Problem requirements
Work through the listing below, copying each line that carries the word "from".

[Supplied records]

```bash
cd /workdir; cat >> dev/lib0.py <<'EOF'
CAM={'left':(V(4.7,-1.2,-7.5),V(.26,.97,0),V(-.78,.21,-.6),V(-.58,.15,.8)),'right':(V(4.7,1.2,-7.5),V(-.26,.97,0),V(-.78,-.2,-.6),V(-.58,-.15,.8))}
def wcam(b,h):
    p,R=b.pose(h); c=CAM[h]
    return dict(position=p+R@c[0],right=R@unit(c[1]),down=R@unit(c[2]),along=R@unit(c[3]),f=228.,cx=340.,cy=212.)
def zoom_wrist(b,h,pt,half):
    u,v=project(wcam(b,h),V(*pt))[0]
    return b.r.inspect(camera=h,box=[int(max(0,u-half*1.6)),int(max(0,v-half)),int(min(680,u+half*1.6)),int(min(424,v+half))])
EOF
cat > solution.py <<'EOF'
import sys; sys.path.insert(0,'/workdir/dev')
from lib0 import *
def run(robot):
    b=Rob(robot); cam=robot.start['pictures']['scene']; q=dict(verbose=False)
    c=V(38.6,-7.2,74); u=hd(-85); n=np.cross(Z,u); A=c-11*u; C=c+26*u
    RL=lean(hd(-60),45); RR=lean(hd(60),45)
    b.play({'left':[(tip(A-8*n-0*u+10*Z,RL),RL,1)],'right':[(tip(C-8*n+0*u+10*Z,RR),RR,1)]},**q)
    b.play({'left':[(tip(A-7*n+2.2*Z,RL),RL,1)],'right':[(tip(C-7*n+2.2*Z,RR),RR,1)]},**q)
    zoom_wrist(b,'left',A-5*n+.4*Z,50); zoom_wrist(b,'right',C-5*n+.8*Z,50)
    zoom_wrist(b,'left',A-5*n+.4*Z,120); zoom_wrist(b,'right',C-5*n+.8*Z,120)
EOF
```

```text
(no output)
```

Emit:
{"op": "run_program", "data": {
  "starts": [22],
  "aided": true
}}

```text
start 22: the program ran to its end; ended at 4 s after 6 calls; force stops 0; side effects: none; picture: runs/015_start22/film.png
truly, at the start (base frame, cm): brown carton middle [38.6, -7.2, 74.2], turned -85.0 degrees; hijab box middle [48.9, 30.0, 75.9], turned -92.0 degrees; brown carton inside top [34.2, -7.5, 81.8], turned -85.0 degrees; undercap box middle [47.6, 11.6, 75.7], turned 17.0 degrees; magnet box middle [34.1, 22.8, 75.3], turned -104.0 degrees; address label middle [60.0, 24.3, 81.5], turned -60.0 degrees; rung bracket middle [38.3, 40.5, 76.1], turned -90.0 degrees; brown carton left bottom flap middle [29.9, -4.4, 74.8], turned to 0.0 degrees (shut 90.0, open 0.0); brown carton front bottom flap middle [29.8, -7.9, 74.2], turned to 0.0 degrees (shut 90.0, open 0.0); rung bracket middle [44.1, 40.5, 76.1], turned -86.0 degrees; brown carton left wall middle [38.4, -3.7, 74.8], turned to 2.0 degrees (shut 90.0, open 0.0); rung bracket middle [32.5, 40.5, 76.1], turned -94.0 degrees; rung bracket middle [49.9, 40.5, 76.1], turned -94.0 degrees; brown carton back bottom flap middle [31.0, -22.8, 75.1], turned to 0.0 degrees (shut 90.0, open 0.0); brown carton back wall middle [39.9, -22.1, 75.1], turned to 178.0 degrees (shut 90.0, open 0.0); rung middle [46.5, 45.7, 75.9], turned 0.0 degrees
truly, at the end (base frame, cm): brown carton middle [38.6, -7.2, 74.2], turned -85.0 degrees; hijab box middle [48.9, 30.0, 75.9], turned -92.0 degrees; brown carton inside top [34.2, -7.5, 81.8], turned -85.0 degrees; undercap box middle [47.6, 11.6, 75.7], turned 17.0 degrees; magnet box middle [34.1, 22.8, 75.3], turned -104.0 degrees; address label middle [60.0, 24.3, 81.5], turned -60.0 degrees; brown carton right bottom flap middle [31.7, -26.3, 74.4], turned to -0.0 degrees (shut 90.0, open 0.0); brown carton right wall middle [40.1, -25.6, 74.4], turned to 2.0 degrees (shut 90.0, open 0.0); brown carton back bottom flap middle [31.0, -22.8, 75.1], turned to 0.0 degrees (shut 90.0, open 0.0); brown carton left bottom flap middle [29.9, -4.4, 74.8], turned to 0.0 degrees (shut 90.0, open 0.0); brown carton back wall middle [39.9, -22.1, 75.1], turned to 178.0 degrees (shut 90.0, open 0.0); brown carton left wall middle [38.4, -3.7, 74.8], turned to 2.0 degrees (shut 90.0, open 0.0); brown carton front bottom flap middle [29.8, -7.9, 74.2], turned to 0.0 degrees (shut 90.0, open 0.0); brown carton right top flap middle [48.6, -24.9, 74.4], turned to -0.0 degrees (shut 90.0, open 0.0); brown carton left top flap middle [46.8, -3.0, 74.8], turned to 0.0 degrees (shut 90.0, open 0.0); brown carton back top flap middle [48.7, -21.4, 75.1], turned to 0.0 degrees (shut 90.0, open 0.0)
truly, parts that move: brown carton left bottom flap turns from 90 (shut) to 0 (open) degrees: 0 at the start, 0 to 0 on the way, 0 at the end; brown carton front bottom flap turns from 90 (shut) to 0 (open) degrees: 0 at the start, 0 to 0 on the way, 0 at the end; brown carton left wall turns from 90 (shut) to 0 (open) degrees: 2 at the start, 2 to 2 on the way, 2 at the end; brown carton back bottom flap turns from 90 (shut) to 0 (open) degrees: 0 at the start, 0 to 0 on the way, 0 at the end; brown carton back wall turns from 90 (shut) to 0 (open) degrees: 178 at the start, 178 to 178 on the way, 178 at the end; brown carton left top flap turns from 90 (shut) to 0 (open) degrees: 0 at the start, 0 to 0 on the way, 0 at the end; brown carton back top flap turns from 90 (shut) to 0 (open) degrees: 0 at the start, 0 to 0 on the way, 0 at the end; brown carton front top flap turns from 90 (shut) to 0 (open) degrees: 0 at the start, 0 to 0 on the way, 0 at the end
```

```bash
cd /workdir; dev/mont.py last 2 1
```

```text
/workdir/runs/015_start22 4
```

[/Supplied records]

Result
from lib0 import *
truly, parts that move: brown carton left bottom flap turns from 90 (shut) to 0 (open) degrees: 0 at the start, 0 to 0 on the way, 0 at the end; brown carton front bottom flap turns from 90 (shut) to 0 (open) degrees: 0 at the start, 0 to 0 on the way, 0 at the end; brown carton left wall turns from 90 (shut) to 0 (open) degrees: 2 at the start, 2 to 2 on the way, 2 at the end; brown carton back bottom flap turns from 90 (shut) to 0 (open) degrees: 0 at the start, 0 to 0 on the way, 0 at the end; brown carton back wall turns from 90 (shut) to 0 (open) degrees: 178 at the start, 178 to 178 on the way, 178 at the end; brown carton left top flap turns from 90 (shut) to 0 (open) degrees: 0 at the start, 0 to 0 on the way, 0 at the end; brown carton back top flap turns from 90 (shut) to 0 (open) degrees: 0 at the start, 0 to 0 on the way, 0 at the end; brown carton front top flap turns from 90 (shut) to 0 (open) degrees: 0 at the start, 0 to 0 on the way, 0 at the end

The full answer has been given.